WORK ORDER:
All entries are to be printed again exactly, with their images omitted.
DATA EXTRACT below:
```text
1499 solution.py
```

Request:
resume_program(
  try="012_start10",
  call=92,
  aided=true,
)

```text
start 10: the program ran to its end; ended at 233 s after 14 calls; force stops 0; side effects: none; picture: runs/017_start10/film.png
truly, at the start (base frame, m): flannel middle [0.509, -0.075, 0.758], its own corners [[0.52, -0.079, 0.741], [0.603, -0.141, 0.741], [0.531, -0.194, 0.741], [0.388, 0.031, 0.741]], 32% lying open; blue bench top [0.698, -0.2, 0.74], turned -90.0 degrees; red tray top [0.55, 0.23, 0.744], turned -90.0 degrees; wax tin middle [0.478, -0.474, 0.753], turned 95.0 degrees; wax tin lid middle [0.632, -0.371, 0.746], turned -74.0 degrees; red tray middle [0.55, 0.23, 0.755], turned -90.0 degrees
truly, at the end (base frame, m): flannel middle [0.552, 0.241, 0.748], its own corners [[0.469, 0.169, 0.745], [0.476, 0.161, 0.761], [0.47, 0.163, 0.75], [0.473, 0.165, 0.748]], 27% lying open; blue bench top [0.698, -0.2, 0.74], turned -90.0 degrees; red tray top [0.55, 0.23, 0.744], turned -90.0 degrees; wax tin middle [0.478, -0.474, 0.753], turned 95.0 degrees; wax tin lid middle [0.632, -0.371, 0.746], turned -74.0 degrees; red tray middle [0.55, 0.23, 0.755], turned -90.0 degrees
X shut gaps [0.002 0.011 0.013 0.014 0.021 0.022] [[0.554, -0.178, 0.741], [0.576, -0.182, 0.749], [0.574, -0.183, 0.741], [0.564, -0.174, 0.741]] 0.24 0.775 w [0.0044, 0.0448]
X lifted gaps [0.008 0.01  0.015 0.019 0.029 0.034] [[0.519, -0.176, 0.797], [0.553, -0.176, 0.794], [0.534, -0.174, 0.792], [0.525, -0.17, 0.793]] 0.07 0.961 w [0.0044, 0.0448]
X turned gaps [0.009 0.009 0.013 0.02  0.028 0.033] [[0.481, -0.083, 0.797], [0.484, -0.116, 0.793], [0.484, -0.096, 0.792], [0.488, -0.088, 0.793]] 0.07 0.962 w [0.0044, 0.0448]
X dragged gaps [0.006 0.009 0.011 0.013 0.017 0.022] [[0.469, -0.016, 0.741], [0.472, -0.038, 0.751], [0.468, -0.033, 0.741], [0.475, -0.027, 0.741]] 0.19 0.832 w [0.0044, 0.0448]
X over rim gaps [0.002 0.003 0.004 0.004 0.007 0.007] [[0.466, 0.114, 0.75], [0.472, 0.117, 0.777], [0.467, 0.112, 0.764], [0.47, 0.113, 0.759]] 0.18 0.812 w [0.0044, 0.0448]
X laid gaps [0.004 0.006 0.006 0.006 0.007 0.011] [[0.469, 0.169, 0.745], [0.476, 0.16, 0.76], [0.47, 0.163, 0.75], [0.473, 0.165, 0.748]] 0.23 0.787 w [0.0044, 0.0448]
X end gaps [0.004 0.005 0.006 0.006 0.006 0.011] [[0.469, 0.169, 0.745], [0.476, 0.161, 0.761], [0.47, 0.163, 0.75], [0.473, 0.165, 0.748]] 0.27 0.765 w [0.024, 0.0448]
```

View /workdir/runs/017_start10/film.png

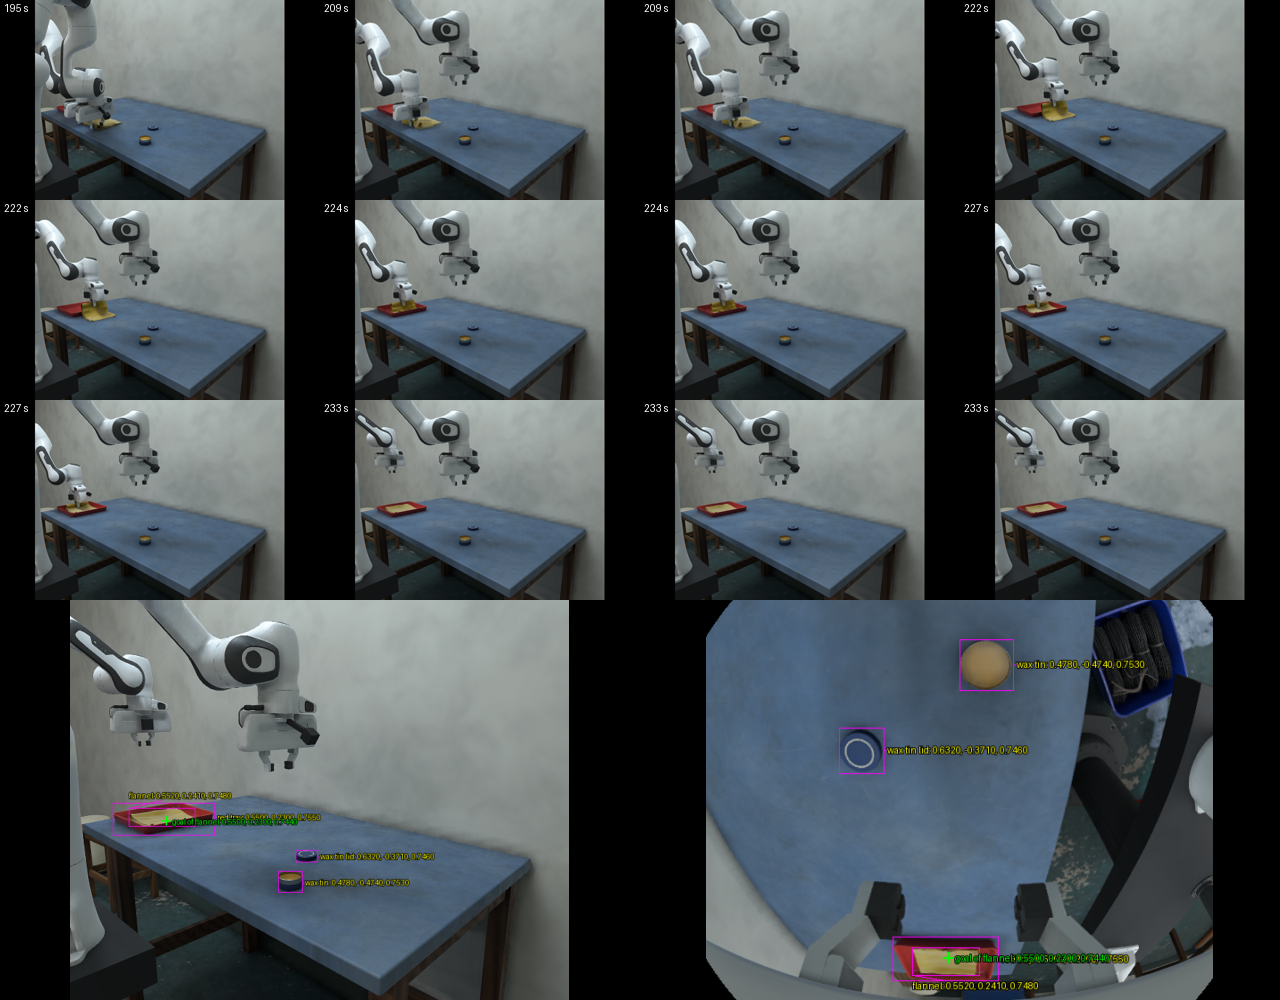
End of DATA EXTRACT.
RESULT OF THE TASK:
```text
1499 solution.py
```

Request:
resume_program(
  try="012_start10",
  call=92,
  aided=true,
)

```text
start 10: the program ran to its end; ended at 233 s after 14 calls; force stops 0; side effects: none; picture: runs/017_start10/film.png
truly, at the start (base frame, m): flannel middle [0.509, -0.075, 0.758], its own corners [[0.52, -0.079, 0.741], [0.603, -0.141, 0.741], [0.531, -0.194, 0.741], [0.388, 0.031, 0.741]], 32% lying open; blue bench top [0.698, -0.2, 0.74], turned -90.0 degrees; red tray top [0.55, 0.23, 0.744], turned -90.0 degrees; wax tin middle [0.478, -0.474, 0.753], turned 95.0 degrees; wax tin lid middle [0.632, -0.371, 0.746], turned -74.0 degrees; red tray middle [0.55, 0.23, 0.755], turned -90.0 degrees
truly, at the end (base frame, m): flannel middle [0.552, 0.241, 0.748], its own corners [[0.469, 0.169, 0.745], [0.476, 0.161, 0.761], [0.47, 0.163, 0.75], [0.473, 0.165, 0.748]], 27% lying open; blue bench top [0.698, -0.2, 0.74], turned -90.0 degrees; red tray top [0.55, 0.23, 0.744], turned -90.0 degrees; wax tin middle [0.478, -0.474, 0.753], turned 95.0 degrees; wax tin lid middle [0.632, -0.371, 0.746], turned -74.0 degrees; red tray middle [0.55, 0.23, 0.755], turned -90.0 degrees
X shut gaps [0.002 0.011 0.013 0.014 0.021 0.022] [[0.554, -0.178, 0.741], [0.576, -0.182, 0.749], [0.574, -0.183, 0.741], [0.564, -0.174, 0.741]] 0.24 0.775 w [0.0044, 0.0448]
X lifted gaps [0.008 0.01  0.015 0.019 0.029 0.034] [[0.519, -0.176, 0.797], [0.553, -0.176, 0.794], [0.534, -0.174, 0.792], [0.525, -0.17, 0.793]] 0.07 0.961 w [0.0044, 0.0448]
X turned gaps [0.009 0.009 0.013 0.02  0.028 0.033] [[0.481, -0.083, 0.797], [0.484, -0.116, 0.793], [0.484, -0.096, 0.792], [0.488, -0.088, 0.793]] 0.07 0.962 w [0.0044, 0.0448]
X dragged gaps [0.006 0.009 0.011 0.013 0.017 0.022] [[0.469, -0.016, 0.741], [0.472, -0.038, 0.751], [0.468, -0.033, 0.741], [0.475, -0.027, 0.741]] 0.19 0.832 w [0.0044, 0.0448]
X over rim gaps [0.002 0.003 0.004 0.004 0.007 0.007] [[0.466, 0.114, 0.75], [0.472, 0.117, 0.777], [0.467, 0.112, 0.764], [0.47, 0.113, 0.759]] 0.18 0.812 w [0.0044, 0.0448]
X laid gaps [0.004 0.006 0.006 0.006 0.007 0.011] [[0.469, 0.169, 0.745], [0.476, 0.16, 0.76], [0.47, 0.163, 0.75], [0.473, 0.165, 0.748]] 0.23 0.787 w [0.0044, 0.0448]
X end gaps [0.004 0.005 0.006 0.006 0.006 0.011] [[0.469, 0.169, 0.745], [0.476, 0.161, 0.761], [0.47, 0.163, 0.75], [0.473, 0.165, 0.748]] 0.27 0.765 w [0.024, 0.0448]
```

View /workdir/runs/017_start10/film.png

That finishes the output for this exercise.